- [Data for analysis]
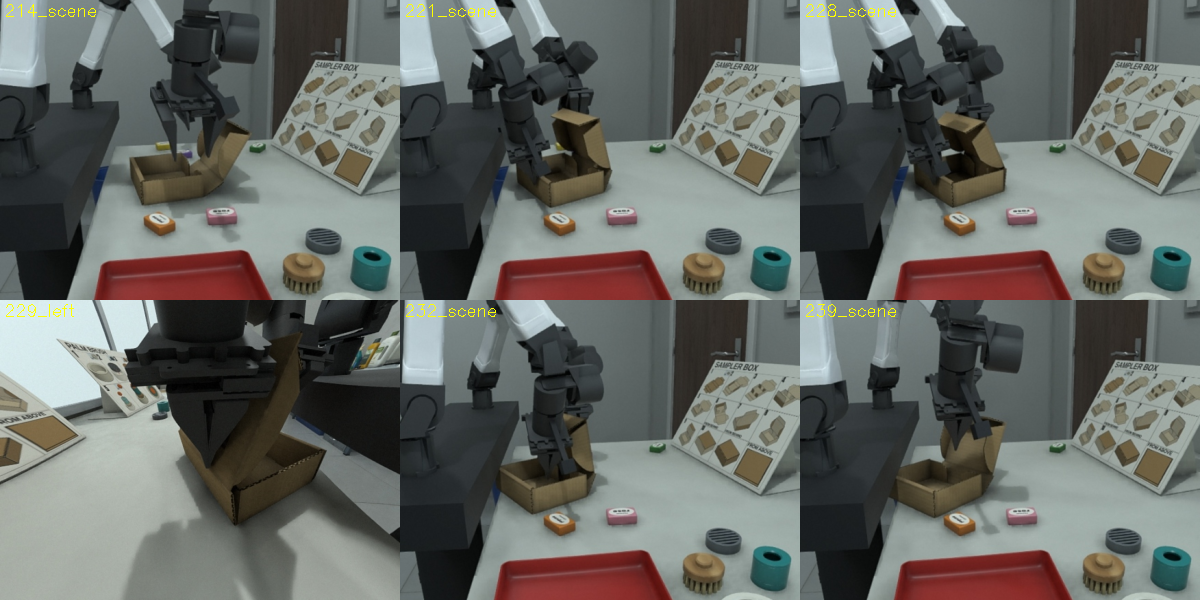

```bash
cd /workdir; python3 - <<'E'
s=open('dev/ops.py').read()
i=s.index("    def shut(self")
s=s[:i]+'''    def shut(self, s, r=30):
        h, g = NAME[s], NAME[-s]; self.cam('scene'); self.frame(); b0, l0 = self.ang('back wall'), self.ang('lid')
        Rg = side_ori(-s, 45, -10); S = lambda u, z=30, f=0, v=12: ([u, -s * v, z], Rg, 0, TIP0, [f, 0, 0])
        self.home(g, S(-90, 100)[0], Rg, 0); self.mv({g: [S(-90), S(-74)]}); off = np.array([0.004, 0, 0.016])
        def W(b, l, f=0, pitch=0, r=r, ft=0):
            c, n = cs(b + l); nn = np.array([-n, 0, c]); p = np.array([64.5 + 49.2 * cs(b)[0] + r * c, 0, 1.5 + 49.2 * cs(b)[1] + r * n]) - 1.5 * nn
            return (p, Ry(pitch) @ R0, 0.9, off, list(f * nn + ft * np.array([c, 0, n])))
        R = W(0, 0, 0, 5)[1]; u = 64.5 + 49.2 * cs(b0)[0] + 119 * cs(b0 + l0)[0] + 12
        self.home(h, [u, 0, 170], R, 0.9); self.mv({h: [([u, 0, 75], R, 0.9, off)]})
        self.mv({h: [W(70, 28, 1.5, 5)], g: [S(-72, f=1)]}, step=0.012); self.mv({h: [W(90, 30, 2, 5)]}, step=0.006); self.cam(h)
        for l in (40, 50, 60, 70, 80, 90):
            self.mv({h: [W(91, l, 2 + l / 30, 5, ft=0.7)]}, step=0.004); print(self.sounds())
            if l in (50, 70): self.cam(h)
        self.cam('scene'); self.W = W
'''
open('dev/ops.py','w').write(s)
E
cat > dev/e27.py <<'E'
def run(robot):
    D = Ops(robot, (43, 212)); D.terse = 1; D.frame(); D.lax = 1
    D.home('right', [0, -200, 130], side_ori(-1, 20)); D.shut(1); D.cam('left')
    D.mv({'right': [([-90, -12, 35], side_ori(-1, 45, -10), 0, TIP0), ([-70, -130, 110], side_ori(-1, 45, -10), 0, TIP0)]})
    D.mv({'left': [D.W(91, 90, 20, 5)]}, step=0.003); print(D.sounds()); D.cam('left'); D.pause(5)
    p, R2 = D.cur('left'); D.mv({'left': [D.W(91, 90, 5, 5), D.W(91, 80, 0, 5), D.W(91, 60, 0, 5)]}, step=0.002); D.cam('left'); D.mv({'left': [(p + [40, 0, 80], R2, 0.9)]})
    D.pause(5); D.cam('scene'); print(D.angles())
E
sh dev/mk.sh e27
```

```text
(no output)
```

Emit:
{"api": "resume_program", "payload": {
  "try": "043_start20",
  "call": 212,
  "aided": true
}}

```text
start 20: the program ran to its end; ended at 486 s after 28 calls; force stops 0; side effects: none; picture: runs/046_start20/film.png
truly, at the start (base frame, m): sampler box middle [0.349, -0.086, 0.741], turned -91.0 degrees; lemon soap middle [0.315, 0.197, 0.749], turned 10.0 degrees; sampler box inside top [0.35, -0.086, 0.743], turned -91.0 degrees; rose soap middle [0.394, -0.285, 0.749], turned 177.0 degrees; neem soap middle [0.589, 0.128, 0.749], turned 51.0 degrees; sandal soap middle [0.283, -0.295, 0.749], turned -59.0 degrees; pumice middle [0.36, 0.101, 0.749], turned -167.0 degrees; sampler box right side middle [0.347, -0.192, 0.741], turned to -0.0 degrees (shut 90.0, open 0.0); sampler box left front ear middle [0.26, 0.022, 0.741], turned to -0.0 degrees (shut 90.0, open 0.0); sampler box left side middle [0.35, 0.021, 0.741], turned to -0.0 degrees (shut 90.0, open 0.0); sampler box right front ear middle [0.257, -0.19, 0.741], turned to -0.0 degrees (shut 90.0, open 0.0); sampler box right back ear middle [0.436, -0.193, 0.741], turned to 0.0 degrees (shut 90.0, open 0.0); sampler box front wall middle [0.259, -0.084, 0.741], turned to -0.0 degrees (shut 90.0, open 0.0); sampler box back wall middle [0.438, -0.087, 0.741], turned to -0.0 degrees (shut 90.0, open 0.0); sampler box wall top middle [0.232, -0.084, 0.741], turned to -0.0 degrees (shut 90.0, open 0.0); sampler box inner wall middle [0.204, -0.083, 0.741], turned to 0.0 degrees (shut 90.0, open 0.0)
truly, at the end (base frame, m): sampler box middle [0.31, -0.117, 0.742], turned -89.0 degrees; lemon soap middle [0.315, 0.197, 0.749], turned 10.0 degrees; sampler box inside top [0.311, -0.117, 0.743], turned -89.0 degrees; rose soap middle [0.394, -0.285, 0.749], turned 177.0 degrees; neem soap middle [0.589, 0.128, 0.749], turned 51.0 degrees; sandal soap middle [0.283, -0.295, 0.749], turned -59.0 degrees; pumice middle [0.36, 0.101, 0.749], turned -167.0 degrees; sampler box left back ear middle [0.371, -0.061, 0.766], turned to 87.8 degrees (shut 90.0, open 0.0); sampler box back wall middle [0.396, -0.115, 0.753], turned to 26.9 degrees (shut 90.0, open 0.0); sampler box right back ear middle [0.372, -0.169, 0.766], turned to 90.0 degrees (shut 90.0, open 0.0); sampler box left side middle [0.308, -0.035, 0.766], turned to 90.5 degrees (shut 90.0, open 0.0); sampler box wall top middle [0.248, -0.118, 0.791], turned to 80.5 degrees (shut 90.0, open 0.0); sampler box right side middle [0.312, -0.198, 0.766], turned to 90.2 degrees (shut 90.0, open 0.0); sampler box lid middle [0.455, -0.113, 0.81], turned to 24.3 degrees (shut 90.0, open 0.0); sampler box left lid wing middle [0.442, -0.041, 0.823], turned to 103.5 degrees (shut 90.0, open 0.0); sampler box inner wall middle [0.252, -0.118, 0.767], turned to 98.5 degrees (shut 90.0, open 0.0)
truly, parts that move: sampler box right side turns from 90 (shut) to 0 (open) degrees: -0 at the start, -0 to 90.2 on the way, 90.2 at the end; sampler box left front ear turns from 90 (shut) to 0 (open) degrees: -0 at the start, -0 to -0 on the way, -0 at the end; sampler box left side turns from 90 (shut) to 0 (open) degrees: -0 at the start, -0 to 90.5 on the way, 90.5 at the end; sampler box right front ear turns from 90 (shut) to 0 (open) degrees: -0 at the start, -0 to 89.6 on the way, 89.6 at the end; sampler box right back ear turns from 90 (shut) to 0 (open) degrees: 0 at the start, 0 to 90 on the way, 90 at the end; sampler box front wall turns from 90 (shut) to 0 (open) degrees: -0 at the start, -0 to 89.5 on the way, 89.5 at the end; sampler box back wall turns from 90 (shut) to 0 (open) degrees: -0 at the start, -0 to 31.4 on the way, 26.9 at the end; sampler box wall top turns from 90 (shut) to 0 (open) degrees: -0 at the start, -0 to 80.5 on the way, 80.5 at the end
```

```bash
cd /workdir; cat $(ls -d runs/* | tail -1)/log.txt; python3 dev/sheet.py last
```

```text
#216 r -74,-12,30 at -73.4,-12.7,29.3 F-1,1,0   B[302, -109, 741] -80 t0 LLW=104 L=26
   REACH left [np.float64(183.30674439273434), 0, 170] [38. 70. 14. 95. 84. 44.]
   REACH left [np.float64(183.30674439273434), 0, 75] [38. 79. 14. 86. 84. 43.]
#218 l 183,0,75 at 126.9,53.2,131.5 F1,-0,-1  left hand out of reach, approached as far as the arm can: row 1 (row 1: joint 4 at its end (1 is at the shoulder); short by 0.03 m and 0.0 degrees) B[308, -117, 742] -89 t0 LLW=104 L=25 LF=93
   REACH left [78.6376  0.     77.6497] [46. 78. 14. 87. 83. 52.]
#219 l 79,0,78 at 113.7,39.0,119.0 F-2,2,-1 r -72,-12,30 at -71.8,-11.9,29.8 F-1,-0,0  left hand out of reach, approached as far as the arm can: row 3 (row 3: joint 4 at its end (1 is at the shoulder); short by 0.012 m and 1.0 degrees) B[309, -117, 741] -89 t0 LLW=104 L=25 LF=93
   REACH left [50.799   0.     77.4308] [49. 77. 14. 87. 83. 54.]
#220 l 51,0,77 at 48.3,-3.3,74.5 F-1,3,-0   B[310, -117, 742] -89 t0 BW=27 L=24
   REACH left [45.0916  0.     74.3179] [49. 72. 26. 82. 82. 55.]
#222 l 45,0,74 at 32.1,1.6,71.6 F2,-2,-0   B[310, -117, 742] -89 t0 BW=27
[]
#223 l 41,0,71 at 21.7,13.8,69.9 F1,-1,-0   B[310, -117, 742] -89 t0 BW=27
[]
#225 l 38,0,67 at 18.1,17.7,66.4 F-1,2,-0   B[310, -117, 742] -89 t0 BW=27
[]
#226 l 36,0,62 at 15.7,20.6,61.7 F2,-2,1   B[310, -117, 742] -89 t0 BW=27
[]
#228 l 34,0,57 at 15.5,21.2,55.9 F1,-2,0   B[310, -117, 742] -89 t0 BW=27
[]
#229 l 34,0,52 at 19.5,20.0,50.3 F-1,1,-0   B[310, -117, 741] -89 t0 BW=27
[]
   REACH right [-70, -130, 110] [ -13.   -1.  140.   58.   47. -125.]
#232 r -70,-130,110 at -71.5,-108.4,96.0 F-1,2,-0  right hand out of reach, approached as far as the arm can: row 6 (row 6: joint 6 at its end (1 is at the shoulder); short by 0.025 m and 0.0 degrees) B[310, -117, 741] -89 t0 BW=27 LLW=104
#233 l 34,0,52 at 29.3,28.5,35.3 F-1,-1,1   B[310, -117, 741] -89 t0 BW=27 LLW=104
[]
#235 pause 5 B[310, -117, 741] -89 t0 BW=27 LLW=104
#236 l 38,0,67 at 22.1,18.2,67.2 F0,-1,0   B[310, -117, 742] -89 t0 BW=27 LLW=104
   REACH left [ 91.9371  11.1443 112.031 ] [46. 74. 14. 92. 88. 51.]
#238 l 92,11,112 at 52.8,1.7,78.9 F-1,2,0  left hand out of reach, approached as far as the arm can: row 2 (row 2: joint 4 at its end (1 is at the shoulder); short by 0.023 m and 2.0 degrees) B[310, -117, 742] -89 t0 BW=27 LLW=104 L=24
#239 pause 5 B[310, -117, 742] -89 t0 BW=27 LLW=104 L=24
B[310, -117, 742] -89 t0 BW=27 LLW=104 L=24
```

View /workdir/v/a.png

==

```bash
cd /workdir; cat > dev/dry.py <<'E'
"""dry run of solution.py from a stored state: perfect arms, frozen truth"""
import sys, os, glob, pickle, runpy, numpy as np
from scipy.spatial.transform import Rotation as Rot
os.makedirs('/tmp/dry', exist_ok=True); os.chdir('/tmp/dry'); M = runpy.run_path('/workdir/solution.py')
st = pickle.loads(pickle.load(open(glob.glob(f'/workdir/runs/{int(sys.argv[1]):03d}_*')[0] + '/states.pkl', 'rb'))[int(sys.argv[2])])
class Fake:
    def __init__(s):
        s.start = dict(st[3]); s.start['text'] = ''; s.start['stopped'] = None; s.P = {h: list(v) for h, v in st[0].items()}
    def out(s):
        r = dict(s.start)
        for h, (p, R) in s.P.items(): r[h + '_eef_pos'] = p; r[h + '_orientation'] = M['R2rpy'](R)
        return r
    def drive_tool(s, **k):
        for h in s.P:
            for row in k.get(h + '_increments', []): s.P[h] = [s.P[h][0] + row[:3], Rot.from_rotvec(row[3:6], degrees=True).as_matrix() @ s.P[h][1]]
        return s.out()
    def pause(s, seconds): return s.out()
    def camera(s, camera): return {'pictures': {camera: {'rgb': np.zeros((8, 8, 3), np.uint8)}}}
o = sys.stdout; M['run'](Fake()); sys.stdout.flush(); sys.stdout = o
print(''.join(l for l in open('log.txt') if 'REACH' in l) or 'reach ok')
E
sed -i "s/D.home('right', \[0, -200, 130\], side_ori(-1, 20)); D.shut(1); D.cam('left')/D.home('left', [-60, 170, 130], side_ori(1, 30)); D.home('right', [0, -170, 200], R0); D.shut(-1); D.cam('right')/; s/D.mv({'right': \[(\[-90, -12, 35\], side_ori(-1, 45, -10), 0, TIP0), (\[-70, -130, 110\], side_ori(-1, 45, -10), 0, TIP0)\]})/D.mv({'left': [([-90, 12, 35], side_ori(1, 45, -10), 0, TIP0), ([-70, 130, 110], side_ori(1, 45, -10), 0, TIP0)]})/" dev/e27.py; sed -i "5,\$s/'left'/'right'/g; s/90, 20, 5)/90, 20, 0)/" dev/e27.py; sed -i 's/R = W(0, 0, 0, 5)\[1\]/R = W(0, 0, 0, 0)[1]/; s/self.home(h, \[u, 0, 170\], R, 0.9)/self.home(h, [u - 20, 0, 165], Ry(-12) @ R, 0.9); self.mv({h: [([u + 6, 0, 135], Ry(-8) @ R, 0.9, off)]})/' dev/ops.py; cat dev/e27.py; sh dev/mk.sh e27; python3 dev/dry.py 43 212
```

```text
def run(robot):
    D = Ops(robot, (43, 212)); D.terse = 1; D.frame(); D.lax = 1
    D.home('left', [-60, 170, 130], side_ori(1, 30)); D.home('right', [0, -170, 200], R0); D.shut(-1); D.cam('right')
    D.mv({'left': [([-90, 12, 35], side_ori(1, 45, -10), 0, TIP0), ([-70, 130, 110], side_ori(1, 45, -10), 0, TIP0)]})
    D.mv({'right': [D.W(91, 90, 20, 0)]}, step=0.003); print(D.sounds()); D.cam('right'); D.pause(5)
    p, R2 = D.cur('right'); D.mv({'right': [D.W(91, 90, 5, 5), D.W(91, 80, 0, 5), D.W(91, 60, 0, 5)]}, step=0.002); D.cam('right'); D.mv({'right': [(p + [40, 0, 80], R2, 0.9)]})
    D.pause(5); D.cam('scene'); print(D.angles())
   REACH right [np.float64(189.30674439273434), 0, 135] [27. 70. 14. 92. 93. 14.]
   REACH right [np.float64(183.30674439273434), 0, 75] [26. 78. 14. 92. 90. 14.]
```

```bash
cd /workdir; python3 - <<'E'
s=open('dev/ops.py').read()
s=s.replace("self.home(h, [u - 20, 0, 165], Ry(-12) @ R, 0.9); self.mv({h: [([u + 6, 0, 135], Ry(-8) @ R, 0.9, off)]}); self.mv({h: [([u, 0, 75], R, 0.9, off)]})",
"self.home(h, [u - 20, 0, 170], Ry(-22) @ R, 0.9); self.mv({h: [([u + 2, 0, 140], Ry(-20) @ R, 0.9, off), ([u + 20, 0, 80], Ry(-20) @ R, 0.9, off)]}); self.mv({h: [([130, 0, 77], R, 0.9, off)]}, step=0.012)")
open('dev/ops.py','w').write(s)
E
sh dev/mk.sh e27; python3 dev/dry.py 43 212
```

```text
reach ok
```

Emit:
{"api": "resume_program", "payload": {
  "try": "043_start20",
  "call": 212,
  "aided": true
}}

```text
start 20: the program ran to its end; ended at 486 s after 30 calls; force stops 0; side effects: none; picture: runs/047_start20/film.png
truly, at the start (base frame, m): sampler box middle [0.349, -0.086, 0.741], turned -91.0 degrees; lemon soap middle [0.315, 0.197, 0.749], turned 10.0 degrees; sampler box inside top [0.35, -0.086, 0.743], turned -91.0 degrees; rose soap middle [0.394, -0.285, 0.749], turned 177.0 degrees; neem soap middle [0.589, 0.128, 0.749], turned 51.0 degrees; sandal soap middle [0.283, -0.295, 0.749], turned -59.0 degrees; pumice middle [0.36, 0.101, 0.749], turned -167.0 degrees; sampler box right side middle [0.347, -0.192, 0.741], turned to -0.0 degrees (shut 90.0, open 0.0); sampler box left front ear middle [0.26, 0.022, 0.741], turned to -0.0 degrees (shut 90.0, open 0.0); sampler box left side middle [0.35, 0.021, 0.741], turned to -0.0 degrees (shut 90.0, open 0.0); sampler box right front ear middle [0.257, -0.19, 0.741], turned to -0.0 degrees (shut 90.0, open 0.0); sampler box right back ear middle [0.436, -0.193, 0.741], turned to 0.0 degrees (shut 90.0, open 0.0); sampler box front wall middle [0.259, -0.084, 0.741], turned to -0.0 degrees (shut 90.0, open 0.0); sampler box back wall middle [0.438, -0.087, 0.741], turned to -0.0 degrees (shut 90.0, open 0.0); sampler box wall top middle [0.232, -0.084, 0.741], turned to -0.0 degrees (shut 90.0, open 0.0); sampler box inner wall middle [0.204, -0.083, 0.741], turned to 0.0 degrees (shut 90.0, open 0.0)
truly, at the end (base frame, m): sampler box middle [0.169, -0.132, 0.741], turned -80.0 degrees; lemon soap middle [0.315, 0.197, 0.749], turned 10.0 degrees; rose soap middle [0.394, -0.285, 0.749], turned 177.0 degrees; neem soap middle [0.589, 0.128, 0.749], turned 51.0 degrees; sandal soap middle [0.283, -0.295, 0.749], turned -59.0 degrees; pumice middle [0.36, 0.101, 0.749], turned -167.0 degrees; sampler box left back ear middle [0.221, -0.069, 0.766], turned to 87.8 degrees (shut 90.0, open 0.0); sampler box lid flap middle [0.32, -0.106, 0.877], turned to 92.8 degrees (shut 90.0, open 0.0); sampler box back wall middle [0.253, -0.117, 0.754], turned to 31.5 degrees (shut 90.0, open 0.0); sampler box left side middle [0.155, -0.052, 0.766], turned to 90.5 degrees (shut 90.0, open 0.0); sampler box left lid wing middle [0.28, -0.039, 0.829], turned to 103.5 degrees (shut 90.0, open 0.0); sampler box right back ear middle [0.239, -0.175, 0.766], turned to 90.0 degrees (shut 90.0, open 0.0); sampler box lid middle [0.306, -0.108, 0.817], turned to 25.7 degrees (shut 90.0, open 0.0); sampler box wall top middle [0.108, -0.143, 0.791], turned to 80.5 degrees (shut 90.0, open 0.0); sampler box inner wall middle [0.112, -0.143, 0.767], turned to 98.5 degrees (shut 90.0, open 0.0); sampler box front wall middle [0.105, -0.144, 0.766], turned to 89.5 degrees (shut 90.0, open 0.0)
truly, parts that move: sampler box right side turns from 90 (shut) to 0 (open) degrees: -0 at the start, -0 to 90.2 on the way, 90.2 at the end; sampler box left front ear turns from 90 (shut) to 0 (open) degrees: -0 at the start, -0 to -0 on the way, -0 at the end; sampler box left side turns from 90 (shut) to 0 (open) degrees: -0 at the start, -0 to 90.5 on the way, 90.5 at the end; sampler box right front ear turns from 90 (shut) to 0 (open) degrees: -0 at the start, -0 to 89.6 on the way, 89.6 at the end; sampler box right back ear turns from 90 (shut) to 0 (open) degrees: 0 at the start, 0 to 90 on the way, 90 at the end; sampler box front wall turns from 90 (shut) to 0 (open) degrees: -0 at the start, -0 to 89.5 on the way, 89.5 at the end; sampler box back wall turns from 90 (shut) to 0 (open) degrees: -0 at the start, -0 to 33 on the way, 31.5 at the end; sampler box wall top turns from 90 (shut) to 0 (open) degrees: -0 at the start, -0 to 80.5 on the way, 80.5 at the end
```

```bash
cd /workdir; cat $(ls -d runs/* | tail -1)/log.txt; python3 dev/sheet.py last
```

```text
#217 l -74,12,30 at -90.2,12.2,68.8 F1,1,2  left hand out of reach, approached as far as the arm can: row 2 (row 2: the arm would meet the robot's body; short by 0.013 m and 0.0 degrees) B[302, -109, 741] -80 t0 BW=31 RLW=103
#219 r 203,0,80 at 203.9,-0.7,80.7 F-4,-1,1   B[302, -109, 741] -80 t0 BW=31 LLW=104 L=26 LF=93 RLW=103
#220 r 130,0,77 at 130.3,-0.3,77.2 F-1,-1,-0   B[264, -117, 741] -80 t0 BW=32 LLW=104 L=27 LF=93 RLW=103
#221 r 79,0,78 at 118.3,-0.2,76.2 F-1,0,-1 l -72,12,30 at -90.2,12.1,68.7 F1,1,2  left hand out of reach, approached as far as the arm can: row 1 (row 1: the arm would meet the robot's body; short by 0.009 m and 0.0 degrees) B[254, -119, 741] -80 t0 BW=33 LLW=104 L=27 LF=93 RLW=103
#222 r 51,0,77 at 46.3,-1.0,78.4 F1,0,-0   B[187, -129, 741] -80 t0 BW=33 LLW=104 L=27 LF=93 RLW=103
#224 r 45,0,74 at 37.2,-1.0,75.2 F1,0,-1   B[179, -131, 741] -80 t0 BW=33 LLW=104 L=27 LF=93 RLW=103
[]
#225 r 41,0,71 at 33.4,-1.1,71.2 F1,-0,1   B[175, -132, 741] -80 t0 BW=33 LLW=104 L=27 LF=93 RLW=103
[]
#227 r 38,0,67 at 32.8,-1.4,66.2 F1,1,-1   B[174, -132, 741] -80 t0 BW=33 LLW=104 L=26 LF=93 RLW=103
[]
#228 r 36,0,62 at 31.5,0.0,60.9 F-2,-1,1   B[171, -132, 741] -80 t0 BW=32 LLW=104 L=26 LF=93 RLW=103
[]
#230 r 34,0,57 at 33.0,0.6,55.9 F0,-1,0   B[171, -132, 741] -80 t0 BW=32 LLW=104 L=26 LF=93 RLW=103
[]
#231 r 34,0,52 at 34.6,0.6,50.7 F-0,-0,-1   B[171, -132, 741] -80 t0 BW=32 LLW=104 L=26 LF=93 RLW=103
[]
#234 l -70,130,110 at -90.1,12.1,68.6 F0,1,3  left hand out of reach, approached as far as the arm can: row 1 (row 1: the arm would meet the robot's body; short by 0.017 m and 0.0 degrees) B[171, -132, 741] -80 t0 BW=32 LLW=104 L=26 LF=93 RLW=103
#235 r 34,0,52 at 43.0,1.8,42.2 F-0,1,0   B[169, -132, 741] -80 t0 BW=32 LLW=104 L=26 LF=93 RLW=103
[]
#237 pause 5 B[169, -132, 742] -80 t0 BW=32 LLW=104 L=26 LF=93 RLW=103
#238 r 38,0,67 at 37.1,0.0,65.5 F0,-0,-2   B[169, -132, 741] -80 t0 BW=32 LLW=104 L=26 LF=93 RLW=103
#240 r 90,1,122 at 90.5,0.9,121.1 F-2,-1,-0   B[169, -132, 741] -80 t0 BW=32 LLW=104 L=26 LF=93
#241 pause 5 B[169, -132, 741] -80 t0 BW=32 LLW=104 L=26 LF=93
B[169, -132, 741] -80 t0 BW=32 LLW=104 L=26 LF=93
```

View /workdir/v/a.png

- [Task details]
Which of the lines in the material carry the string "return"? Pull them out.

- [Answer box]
            return (p, Ry(pitch) @ R0, 0.9, off, list(f * nn + ft * np.array([c, 0, n])))
        return r
        return s.out()
    def pause(s, seconds): return s.out()
    def camera(s, camera): return {'pictures': {camera: {'rgb': np.zeros((8, 8, 3), np.uint8)}}}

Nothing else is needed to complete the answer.